Saturday, November 4, 2017

Vacation Woes and Tales

Downtown Helen, Georgia
 Sunday afternoon, we arrived in Helen, Georgia to begin our vacation, only to find out the Baymont didn’t have our reservation!   We had our confirmation from Booking.com, and the front desk chick (FDC) said they could accommodate us, but not at that price.

That never happened before!   I thought we may have to go on down the road, but Ole Boy called Booking.com and the guy assured us that indeed we did have reservations, and for that price, as well.   He called the Baymont.   FDC wouldn’t answer the phone.  She pretended like she was helping another customer who came in behind us, as he pretended he wanted a whole wing of rooms for about 25 men, but she couldn’t find his reservation, either.   I don’t know why should couldn’t answer the phone while that was going on!  

Ole Boy...my Honey Bunny
(But don't tell him I call him that.)
When we finally we got into our room, the toilet had about an inch of water in it, and wasn’t working right.  I called FDC, who sent a lady up right away with a toy plunger.  She flushed it…and it overflowed. 

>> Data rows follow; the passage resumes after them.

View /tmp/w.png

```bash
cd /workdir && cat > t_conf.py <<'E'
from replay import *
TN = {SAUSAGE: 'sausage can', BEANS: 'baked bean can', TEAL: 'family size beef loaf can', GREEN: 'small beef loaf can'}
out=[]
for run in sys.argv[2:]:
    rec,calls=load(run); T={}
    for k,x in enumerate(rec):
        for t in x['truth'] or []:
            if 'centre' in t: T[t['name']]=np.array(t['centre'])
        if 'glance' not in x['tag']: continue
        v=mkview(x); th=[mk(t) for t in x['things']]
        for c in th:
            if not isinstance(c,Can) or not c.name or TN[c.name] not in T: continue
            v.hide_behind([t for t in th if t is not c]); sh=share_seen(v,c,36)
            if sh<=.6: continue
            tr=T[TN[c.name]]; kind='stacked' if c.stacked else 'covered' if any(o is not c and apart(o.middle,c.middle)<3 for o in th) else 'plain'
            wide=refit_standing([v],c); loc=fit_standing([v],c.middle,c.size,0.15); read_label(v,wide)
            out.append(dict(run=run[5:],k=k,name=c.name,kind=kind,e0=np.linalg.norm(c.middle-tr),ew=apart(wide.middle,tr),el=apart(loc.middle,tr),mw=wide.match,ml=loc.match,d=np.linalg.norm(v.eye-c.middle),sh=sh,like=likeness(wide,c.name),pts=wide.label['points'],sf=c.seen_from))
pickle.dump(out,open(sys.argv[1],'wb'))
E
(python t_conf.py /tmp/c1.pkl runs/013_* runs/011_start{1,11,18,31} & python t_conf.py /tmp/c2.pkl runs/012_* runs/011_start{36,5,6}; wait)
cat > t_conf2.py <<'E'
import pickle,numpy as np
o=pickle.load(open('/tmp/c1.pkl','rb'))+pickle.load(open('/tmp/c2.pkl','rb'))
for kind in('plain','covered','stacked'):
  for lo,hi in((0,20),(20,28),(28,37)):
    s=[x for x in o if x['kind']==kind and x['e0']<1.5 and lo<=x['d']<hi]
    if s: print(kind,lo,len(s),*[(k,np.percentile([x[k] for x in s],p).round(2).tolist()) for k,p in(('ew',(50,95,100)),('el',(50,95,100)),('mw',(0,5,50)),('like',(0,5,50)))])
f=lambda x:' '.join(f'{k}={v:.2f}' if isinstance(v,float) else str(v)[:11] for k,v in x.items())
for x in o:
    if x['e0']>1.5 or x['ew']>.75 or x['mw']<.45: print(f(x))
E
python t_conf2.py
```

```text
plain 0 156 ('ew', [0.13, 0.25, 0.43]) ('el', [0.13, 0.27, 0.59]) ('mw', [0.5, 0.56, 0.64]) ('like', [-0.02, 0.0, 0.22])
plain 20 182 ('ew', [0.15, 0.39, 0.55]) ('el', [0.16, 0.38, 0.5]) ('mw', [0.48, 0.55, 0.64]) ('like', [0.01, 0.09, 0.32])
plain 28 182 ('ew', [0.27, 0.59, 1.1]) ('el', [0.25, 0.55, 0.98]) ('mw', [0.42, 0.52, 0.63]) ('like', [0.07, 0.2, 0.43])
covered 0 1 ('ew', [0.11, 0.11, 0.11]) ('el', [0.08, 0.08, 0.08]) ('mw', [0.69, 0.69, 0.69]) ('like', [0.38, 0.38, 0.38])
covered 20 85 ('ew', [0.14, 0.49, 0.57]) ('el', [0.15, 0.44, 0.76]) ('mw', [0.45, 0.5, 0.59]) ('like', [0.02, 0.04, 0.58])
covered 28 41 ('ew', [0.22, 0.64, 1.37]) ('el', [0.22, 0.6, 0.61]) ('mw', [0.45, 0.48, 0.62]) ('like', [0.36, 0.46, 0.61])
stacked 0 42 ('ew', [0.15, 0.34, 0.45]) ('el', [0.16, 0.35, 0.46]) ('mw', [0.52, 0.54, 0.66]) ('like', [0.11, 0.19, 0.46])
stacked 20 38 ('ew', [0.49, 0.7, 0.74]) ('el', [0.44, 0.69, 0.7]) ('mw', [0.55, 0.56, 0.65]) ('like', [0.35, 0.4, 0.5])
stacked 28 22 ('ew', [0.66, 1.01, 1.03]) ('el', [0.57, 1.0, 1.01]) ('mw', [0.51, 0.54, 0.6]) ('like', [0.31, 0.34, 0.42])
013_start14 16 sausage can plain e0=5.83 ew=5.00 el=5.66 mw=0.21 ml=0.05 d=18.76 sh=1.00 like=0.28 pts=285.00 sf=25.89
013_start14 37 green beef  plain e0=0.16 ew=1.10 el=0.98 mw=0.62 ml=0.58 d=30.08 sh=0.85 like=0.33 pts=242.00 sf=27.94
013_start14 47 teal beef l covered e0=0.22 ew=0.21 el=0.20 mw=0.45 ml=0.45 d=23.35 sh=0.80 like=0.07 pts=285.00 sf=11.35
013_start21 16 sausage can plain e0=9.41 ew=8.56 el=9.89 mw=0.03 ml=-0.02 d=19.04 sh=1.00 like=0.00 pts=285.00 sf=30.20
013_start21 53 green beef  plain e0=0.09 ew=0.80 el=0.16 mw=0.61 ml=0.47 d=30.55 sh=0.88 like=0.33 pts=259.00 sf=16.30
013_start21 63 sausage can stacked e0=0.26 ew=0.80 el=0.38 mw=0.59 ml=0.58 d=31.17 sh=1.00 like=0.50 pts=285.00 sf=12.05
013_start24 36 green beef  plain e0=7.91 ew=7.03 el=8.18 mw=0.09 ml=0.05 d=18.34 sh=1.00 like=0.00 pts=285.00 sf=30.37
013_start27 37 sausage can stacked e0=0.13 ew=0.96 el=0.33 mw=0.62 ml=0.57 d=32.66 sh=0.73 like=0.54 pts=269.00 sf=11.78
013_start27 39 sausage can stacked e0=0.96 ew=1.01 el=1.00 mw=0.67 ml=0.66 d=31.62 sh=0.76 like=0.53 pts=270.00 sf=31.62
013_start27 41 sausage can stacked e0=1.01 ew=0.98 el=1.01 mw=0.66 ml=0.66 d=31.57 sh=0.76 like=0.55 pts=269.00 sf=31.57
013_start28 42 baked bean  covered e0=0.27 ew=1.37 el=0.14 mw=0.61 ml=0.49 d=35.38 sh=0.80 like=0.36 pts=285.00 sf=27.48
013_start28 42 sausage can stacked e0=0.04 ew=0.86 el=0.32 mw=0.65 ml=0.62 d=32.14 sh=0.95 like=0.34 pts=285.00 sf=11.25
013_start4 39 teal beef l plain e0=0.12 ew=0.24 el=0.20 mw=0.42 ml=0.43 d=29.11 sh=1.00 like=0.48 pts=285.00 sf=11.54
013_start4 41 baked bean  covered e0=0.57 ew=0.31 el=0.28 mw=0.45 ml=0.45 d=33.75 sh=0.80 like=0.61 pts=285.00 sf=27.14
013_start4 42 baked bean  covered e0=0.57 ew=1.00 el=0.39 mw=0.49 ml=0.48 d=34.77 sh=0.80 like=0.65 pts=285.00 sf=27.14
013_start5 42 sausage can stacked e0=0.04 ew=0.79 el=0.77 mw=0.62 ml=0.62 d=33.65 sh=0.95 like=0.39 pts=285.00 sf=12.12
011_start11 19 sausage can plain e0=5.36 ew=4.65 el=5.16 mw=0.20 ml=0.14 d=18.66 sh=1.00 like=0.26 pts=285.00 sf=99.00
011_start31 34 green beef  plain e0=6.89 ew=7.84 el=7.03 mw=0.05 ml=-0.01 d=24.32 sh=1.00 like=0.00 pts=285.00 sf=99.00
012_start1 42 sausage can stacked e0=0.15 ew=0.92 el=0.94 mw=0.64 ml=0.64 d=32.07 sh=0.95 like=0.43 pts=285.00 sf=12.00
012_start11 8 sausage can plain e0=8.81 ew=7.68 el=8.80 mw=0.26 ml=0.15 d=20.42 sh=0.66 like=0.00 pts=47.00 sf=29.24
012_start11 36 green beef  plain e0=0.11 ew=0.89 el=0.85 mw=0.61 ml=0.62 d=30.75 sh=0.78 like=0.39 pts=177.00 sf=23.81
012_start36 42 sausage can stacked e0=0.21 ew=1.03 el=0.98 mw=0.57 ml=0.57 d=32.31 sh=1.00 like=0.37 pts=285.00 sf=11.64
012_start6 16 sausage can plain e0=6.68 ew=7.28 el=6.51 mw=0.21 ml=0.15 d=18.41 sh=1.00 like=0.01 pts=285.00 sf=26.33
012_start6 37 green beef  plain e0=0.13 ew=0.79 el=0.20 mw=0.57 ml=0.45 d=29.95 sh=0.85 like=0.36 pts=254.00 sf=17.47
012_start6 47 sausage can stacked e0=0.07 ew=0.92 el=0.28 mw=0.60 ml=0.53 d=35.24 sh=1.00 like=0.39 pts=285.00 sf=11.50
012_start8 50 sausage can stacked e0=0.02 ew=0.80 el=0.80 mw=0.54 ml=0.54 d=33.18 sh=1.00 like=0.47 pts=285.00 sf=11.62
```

Eventually, they moved us to another room with two queen beds.    Up to this point, all the bad luck may not necessarily have been Baymont’s fault.  But in the new room's bathroom, the tub looked clean, but strands of brown hair in two different places on the wall of the shower led me to believe they weren’t too diligent in their cleaning.  

Then there was the blood on the sheet that I didn’t see until I was leaving…that’s definitely their fault.

Thankfully, I slept on the other side of the bed.   But I think I slept in a bed that hadn’t been changed from at least the last visitor.  Which could be funny, only it’s not!  Of all people who would hate something like that, I would hate it the most.  :::shudder:::

The one redeeming quality for the Baymont in Helen is Big Daddy’s, right beside the hotel.   We ate there twice.

Downtown Helen, Georgia

Downtown Helen, Georgia

Downtown Helen, Georgia

Ole Boy
The next morning, it was pouring rain.   We explored our surroundings, anyway.  Later that day, the sun came out, and things got better from there on…well, at that time, I was still innocent about the bloodshed and (most likely) dirty bed on which I slept. 

Helen is very decorative.  I really enjoyed the artwork on the stores.



We gave ourselves only three nights in Gatlinburg.  Not enough!   Next time, less time elsewhere, more time in the Smokies!   

Some places had lots of fall color, but there was still plenty of green.
Only one incident in Gatlinburg.  At the candy store, Ole Boy was accosted by…uhm…I want to call her names and tell you about her bleached hair and fake eyelashes…but God wouldn’t like that, so I will call her “the girl” who worked there.  Old Boy wore a cap that simply had an elephant and the number “15” on it.  The girl recognized it as Alabama, and with no warning, got obnoxiously animated about Peyton Manning, quarterbacks, and running backs…and I’m pretty sure she said something about Alabama needing to watch out.  She was pointing her finger and preachin’ it, Sistah!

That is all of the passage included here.